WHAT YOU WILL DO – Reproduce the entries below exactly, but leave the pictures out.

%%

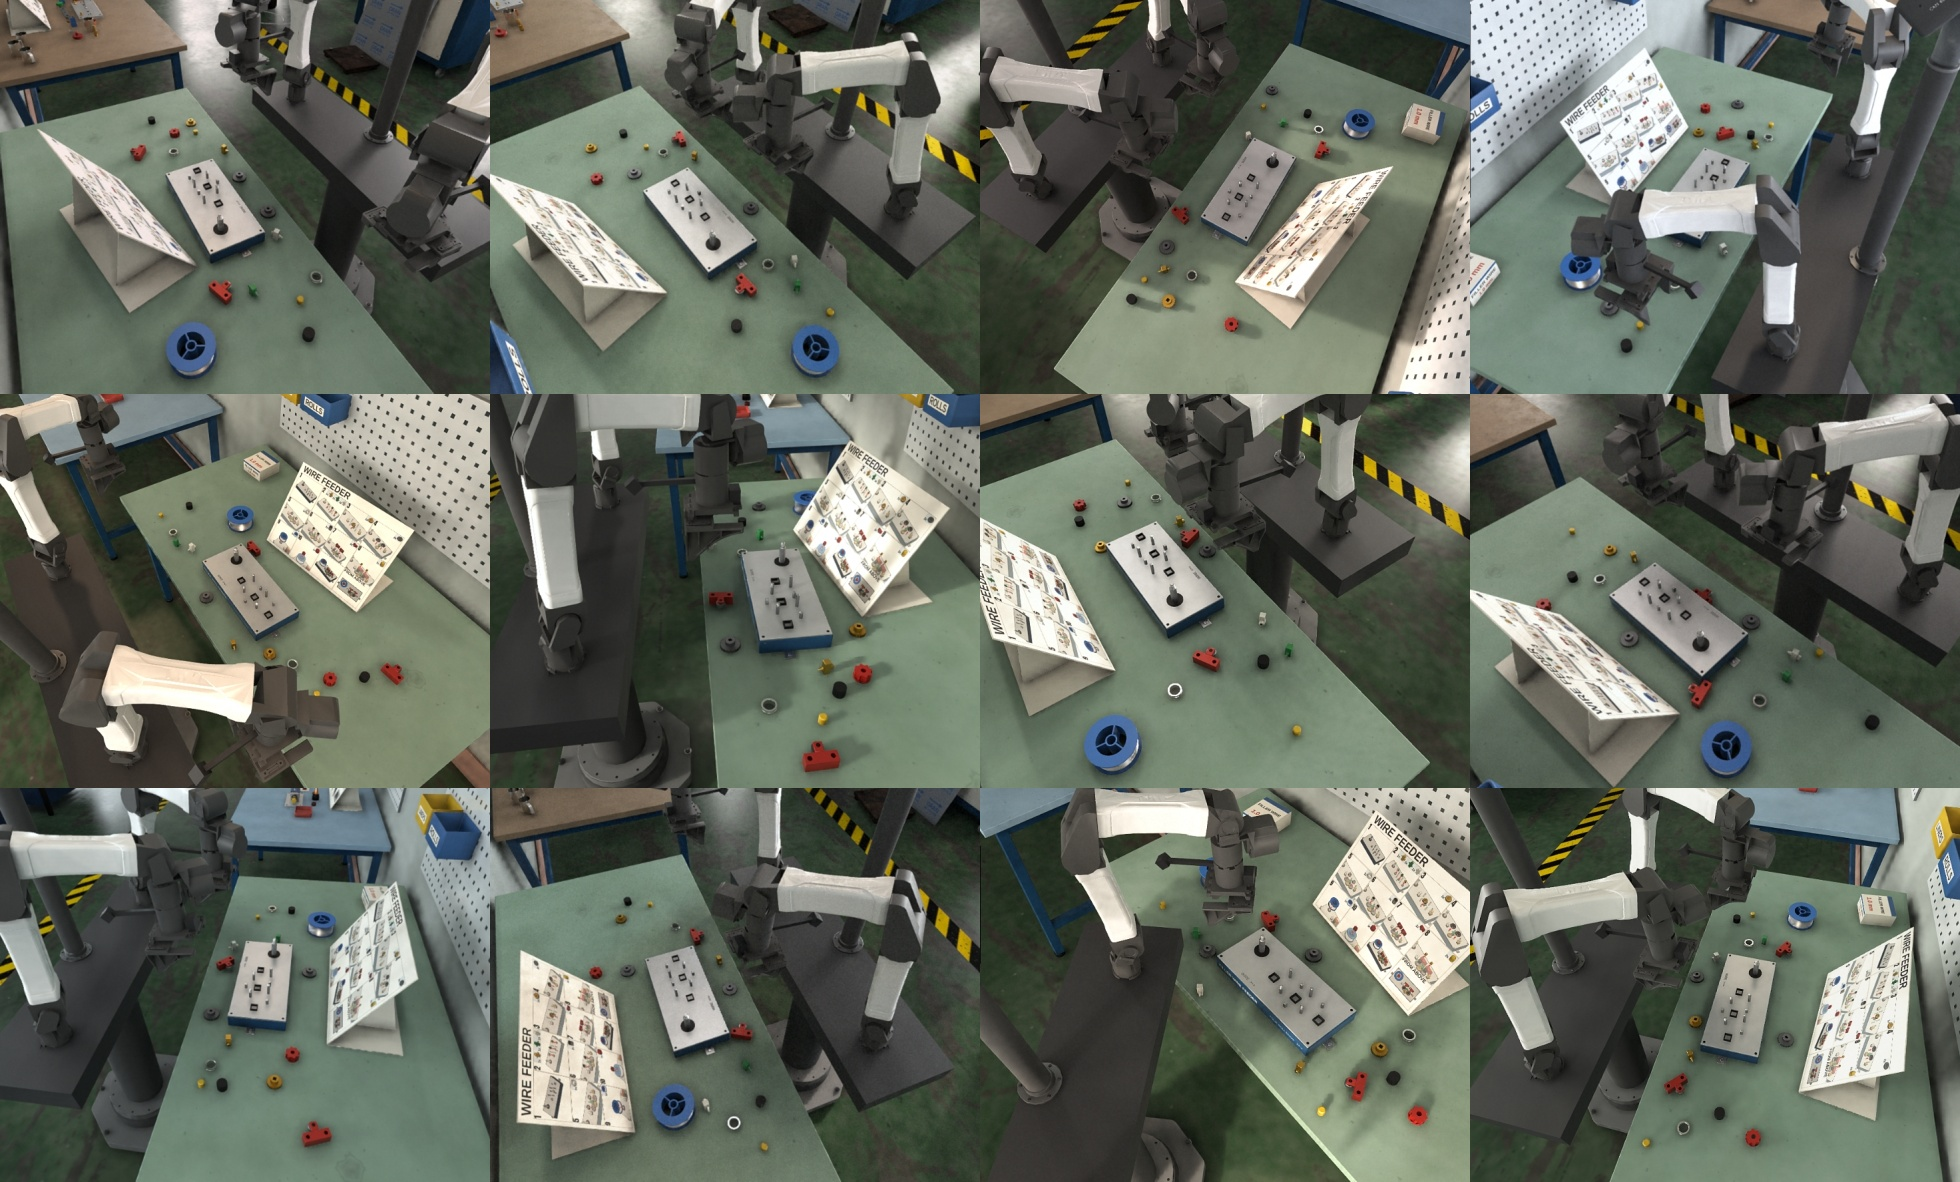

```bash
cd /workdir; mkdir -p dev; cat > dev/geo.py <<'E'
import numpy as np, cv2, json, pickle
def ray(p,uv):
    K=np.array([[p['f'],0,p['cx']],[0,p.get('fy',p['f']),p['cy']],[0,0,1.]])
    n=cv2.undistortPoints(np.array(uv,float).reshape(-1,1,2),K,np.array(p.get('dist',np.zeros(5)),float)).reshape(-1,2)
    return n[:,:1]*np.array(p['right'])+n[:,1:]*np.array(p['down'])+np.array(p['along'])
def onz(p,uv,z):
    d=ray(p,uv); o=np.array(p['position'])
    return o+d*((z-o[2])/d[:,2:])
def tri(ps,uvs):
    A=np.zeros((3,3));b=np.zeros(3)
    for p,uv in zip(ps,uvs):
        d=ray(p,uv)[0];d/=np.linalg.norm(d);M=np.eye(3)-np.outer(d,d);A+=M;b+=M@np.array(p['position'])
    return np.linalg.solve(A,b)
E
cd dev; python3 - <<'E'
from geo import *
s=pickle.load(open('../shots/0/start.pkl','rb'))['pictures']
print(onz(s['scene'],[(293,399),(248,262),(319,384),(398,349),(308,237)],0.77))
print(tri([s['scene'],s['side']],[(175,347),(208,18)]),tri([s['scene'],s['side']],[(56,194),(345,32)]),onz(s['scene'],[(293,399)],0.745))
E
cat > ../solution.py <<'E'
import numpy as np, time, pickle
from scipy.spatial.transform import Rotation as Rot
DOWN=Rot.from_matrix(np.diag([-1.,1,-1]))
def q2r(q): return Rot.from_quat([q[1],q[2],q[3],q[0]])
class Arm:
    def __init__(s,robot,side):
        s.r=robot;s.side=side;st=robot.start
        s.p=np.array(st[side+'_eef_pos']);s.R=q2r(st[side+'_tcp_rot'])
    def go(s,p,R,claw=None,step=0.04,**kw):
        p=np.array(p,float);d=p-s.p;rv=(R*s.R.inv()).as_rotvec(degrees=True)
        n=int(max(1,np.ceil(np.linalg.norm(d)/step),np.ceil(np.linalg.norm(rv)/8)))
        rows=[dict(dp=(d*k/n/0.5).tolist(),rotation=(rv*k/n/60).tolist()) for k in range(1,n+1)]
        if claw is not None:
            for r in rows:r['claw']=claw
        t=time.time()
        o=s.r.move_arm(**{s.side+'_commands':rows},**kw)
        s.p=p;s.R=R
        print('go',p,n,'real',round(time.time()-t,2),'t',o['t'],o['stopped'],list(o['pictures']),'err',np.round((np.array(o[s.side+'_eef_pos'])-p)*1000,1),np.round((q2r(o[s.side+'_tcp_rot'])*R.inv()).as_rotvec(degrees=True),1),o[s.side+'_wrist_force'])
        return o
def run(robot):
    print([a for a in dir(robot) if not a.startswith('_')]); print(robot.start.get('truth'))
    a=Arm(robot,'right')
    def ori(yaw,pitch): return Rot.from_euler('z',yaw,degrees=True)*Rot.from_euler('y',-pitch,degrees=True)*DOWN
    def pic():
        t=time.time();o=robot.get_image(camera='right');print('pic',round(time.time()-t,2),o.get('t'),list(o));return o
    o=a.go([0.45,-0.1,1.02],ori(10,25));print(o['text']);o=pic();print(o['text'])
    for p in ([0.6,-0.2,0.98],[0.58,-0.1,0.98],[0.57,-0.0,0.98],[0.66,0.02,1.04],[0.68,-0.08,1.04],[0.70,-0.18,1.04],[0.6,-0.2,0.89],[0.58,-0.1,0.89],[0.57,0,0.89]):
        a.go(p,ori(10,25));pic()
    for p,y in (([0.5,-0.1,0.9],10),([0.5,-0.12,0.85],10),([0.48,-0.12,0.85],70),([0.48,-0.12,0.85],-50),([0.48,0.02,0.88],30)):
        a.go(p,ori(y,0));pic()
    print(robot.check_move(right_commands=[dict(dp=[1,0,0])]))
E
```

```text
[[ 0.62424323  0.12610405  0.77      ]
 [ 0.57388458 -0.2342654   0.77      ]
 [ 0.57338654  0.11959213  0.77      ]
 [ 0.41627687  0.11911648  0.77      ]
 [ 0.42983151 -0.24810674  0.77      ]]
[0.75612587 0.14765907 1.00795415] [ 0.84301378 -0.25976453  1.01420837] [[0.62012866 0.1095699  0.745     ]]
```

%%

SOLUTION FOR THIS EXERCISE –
```bash
cd /workdir; mkdir -p dev; cat > dev/geo.py <<'E'
import numpy as np, cv2, json, pickle
def ray(p,uv):
    K=np.array([[p['f'],0,p['cx']],[0,p.get('fy',p['f']),p['cy']],[0,0,1.]])
    n=cv2.undistortPoints(np.array(uv,float).reshape(-1,1,2),K,np.array(p.get('dist',np.zeros(5)),float)).reshape(-1,2)
    return n[:,:1]*np.array(p['right'])+n[:,1:]*np.array(p['down'])+np.array(p['along'])
def onz(p,uv,z):
    d=ray(p,uv); o=np.array(p['position'])
    return o+d*((z-o[2])/d[:,2:])
def tri(ps,uvs):
    A=np.zeros((3,3));b=np.zeros(3)
    for p,uv in zip(ps,uvs):
        d=ray(p,uv)[0];d/=np.linalg.norm(d);M=np.eye(3)-np.outer(d,d);A+=M;b+=M@np.array(p['position'])
    return np.linalg.solve(A,b)
E
cd dev; python3 - <<'E'
from geo import *
s=pickle.load(open('../shots/0/start.pkl','rb'))['pictures']
print(onz(s['scene'],[(293,399),(248,262),(319,384),(398,349),(308,237)],0.77))
print(tri([s['scene'],s['side']],[(175,347),(208,18)]),tri([s['scene'],s['side']],[(56,194),(345,32)]),onz(s['scene'],[(293,399)],0.745))
E
cat > ../solution.py <<'E'
import numpy as np, time, pickle
from scipy.spatial.transform import Rotation as Rot
DOWN=Rot.from_matrix(np.diag([-1.,1,-1]))
def q2r(q): return Rot.from_quat([q[1],q[2],q[3],q[0]])
class Arm:
    def __init__(s,robot,side):
        s.r=robot;s.side=side;st=robot.start
        s.p=np.array(st[side+'_eef_pos']);s.R=q2r(st[side+'_tcp_rot'])
    def go(s,p,R,claw=None,step=0.04,**kw):
        p=np.array(p,float);d=p-s.p;rv=(R*s.R.inv()).as_rotvec(degrees=True)
        n=int(max(1,np.ceil(np.linalg.norm(d)/step),np.ceil(np.linalg.norm(rv)/8)))
        rows=[dict(dp=(d*k/n/0.5).tolist(),rotation=(rv*k/n/60).tolist()) for k in range(1,n+1)]
        if claw is not None:
            for r in rows:r['claw']=claw
        t=time.time()
        o=s.r.move_arm(**{s.side+'_commands':rows},**kw)
        s.p=p;s.R=R
        print('go',p,n,'real',round(time.time()-t,2),'t',o['t'],o['stopped'],list(o['pictures']),'err',np.round((np.array(o[s.side+'_eef_pos'])-p)*1000,1),np.round((q2r(o[s.side+'_tcp_rot'])*R.inv()).as_rotvec(degrees=True),1),o[s.side+'_wrist_force'])
        return o
def run(robot):
    print([a for a in dir(robot) if not a.startswith('_')]); print(robot.start.get('truth'))
    a=Arm(robot,'right')
    def ori(yaw,pitch): return Rot.from_euler('z',yaw,degrees=True)*Rot.from_euler('y',-pitch,degrees=True)*DOWN
    def pic():
        t=time.time();o=robot.get_image(camera='right');print('pic',round(time.time()-t,2),o.get('t'),list(o));return o
    o=a.go([0.45,-0.1,1.02],ori(10,25));print(o['text']);o=pic();print(o['text'])
    for p in ([0.6,-0.2,0.98],[0.58,-0.1,0.98],[0.57,-0.0,0.98],[0.66,0.02,1.04],[0.68,-0.08,1.04],[0.70,-0.18,1.04],[0.6,-0.2,0.89],[0.58,-0.1,0.89],[0.57,0,0.89]):
        a.go(p,ori(10,25));pic()
    for p,y in (([0.5,-0.1,0.9],10),([0.5,-0.12,0.85],10),([0.48,-0.12,0.85],70),([0.48,-0.12,0.85],-50),([0.48,0.02,0.88],30)):
        a.go(p,ori(y,0));pic()
    print(robot.check_move(right_commands=[dict(dp=[1,0,0])]))
E
```

```text
[[ 0.62424323  0.12610405  0.77      ]
 [ 0.57388458 -0.2342654   0.77      ]
 [ 0.57338654  0.11959213  0.77      ]
 [ 0.41627687  0.11911648  0.77      ]
 [ 0.42983151 -0.24810674  0.77      ]]
[0.75612587 0.14765907 1.00795415] [ 0.84301378 -0.25976453  1.01420837] [[0.62012866 0.1095699  0.745     ]]
```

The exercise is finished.